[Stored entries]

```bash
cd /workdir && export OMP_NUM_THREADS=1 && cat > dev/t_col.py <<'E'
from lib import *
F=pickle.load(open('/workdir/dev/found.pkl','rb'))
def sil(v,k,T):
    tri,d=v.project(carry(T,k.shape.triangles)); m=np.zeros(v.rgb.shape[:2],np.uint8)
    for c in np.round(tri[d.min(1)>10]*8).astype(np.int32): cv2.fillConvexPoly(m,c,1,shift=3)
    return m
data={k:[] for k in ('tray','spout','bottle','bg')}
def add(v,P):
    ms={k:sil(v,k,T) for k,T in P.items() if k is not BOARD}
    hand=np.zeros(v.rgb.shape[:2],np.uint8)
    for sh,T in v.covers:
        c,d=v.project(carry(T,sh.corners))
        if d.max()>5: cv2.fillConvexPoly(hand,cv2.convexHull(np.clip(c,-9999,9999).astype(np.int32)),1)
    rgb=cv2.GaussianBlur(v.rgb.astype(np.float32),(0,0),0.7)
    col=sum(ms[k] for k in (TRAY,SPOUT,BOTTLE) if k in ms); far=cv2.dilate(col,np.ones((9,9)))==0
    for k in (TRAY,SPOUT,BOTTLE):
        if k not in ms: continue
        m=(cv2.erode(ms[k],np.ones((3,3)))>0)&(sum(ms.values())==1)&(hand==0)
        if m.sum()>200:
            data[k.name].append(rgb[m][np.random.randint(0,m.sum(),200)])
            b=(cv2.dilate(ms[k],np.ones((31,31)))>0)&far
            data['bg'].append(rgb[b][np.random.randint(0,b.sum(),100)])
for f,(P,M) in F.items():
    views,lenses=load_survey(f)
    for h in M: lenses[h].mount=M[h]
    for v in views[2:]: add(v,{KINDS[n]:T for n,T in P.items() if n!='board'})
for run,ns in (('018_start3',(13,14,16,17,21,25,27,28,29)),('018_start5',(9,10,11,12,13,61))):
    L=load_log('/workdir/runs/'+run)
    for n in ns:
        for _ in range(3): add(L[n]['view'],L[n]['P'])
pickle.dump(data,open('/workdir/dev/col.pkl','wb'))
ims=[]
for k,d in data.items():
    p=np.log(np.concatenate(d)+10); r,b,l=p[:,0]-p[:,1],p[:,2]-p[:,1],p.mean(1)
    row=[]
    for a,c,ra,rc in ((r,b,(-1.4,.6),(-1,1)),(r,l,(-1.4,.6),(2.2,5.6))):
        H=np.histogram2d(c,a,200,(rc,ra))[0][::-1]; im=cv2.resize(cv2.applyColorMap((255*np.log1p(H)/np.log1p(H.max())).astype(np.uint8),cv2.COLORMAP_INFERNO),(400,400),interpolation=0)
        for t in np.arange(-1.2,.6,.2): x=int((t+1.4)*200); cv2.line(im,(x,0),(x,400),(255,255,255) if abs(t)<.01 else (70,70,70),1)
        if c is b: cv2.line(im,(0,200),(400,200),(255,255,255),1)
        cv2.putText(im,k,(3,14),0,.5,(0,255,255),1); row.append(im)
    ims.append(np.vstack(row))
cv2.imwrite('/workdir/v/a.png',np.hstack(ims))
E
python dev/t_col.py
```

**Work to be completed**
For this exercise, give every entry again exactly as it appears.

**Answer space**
```bash
cd /workdir && export OMP_NUM_THREADS=1 && cat > dev/t_col.py <<'E'
from lib import *
F=pickle.load(open('/workdir/dev/found.pkl','rb'))
def sil(v,k,T):
    tri,d=v.project(carry(T,k.shape.triangles)); m=np.zeros(v.rgb.shape[:2],np.uint8)
    for c in np.round(tri[d.min(1)>10]*8).astype(np.int32): cv2.fillConvexPoly(m,c,1,shift=3)
    return m
data={k:[] for k in ('tray','spout','bottle','bg')}
def add(v,P):
    ms={k:sil(v,k,T) for k,T in P.items() if k is not BOARD}
    hand=np.zeros(v.rgb.shape[:2],np.uint8)
    for sh,T in v.covers:
        c,d=v.project(carry(T,sh.corners))
        if d.max()>5: cv2.fillConvexPoly(hand,cv2.convexHull(np.clip(c,-9999,9999).astype(np.int32)),1)
    rgb=cv2.GaussianBlur(v.rgb.astype(np.float32),(0,0),0.7)
    col=sum(ms[k] for k in (TRAY,SPOUT,BOTTLE) if k in ms); far=cv2.dilate(col,np.ones((9,9)))==0
    for k in (TRAY,SPOUT,BOTTLE):
        if k not in ms: continue
        m=(cv2.erode(ms[k],np.ones((3,3)))>0)&(sum(ms.values())==1)&(hand==0)
        if m.sum()>200:
            data[k.name].append(rgb[m][np.random.randint(0,m.sum(),200)])
            b=(cv2.dilate(ms[k],np.ones((31,31)))>0)&far
            data['bg'].append(rgb[b][np.random.randint(0,b.sum(),100)])
for f,(P,M) in F.items():
    views,lenses=load_survey(f)
    for h in M: lenses[h].mount=M[h]
    for v in views[2:]: add(v,{KINDS[n]:T for n,T in P.items() if n!='board'})
for run,ns in (('018_start3',(13,14,16,17,21,25,27,28,29)),('018_start5',(9,10,11,12,13,61))):
    L=load_log('/workdir/runs/'+run)
    for n in ns:
        for _ in range(3): add(L[n]['view'],L[n]['P'])
pickle.dump(data,open('/workdir/dev/col.pkl','wb'))
ims=[]
for k,d in data.items():
    p=np.log(np.concatenate(d)+10); r,b,l=p[:,0]-p[:,1],p[:,2]-p[:,1],p.mean(1)
    row=[]
    for a,c,ra,rc in ((r,b,(-1.4,.6),(-1,1)),(r,l,(-1.4,.6),(2.2,5.6))):
        H=np.histogram2d(c,a,200,(rc,ra))[0][::-1]; im=cv2.resize(cv2.applyColorMap((255*np.log1p(H)/np.log1p(H.max())).astype(np.uint8),cv2.COLORMAP_INFERNO),(400,400),interpolation=0)
        for t in np.arange(-1.2,.6,.2): x=int((t+1.4)*200); cv2.line(im,(x,0),(x,400),(255,255,255) if abs(t)<.01 else (70,70,70),1)
        if c is b: cv2.line(im,(0,200),(400,200),(255,255,255),1)
        cv2.putText(im,k,(3,14),0,.5,(0,255,255),1); row.append(im)
    ims.append(np.vstack(row))
cv2.imwrite('/workdir/v/a.png',np.hstack(ims))
E
python dev/t_col.py
```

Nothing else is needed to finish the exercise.